Чтобы требовать утоления, голод должен привлекать какого-то агента, который поставит в приоритет цель поиска пропитания. Но если такие сигналы не будут поступать до мгновения, когда наши запасы «топлива» полностью иссякнут, реагировать на них станет уже поздно. Вот почему чувства голода или усталости не равнозначны подлинному голоду и подлинному изнеможению. Чтобы служить полезными «предупредительными знаками», ощущения наподобие боли и голода должны не просто репрезентировать опасные для организма условия, а позволять предвидеть их и предупреждать нас заблаговременно, до нанесения критического урона.
Но что насчет депрессии и разочарования, которые мы испытываем от скучной работы или от столкновения с проблемами, которые не удается решить? Эти ощущения схожи с ощущением физической усталости, но за ними не скрывается подлинное истощение сил, ибо они обыкновенно адаптируются к изменениям контекста, интересов и графиков дел.

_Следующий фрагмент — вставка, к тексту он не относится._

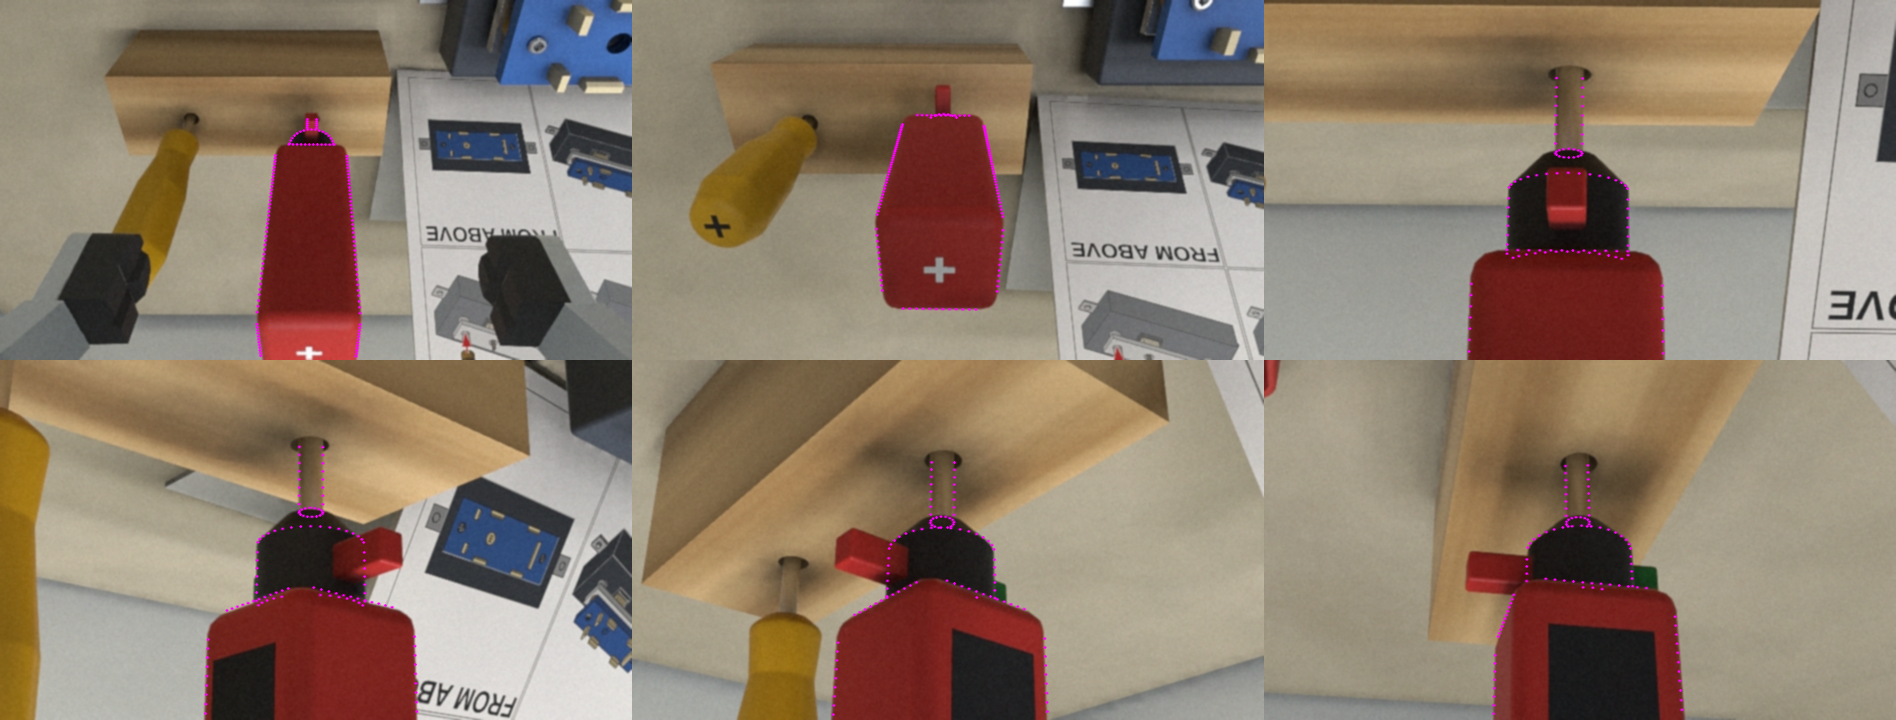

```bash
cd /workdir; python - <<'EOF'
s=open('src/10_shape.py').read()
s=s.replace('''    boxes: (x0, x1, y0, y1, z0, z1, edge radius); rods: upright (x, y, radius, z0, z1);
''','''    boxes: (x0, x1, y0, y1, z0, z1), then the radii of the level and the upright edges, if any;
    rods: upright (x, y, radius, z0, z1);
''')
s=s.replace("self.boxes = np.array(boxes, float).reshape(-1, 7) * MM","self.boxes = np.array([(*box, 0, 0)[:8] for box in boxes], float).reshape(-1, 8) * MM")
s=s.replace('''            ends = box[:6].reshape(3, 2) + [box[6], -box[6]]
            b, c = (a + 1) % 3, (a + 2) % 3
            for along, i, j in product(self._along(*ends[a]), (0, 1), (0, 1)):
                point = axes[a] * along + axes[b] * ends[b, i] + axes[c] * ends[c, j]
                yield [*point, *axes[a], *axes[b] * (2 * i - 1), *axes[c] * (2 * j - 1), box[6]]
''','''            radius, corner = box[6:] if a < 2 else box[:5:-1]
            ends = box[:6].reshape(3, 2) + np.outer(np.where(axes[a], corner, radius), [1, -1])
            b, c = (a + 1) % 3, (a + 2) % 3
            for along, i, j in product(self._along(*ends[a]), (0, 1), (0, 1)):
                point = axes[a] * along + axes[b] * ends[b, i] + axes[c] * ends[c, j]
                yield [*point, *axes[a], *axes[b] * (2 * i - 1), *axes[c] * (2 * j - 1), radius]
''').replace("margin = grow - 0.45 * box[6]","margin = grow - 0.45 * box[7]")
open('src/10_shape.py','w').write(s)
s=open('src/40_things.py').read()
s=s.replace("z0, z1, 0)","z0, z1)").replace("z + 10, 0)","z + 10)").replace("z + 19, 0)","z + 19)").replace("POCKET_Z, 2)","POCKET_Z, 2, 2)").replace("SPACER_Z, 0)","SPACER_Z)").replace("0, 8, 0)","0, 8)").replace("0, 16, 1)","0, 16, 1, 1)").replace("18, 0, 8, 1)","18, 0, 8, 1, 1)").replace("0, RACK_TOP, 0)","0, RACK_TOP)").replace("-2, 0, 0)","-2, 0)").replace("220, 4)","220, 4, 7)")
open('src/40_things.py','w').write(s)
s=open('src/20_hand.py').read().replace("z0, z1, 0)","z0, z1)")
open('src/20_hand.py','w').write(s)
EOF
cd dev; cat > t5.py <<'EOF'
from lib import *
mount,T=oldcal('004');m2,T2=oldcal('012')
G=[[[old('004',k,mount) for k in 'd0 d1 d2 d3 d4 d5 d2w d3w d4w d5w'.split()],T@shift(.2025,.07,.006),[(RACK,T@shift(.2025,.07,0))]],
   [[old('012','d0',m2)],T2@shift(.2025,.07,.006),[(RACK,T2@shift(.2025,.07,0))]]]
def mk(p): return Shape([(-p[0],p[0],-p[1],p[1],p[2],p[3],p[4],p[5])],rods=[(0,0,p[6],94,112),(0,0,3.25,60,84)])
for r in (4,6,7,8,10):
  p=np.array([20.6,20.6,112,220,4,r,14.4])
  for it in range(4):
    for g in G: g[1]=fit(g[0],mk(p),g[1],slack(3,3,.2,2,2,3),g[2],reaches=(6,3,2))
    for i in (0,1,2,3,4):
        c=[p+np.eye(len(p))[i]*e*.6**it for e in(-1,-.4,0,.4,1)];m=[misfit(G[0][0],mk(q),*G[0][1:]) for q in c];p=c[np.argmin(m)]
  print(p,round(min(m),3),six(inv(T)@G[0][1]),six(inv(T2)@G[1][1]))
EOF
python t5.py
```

Тем не менее указанное сходство видится неслучайным, поскольку, вероятно, эти ощущения возникают вследствие того, что наши высокоуровневые мозговые центры используют в данном случае связи, посредством которых в давние времена наш организм предупреждал о нехватке «топлива». В общем-то, если рассудить, непроизводительное использование времени практически равноценно расходу накопленной немалыми усилиями энергии!
Теперь что касается случаев, когда какой-то человек выходит за пределы «типовой», как принято считать, выносливости, силы или терпимости к боли. Людям нравится верить, что такие случаи являются примерами торжества силы воли над физическими законами, управляющими реальным миром. Но способность человека терпеть обстоятельства, которые трудно назвать приемлемыми, вовсе не указывает на какие-то сверхъестественные умения. Ощущения боли, депрессии, изнеможения и разочарования суть продукты нашей умственной деятельности, причем призванные предупреждать нас об опасности прежде, чем мы достигнем предела, и нам не нужно некое невиданное могущество, чтобы разум восторжествовал над материей. Речь здесь исключительно о выборе и перераспределении приоритетов.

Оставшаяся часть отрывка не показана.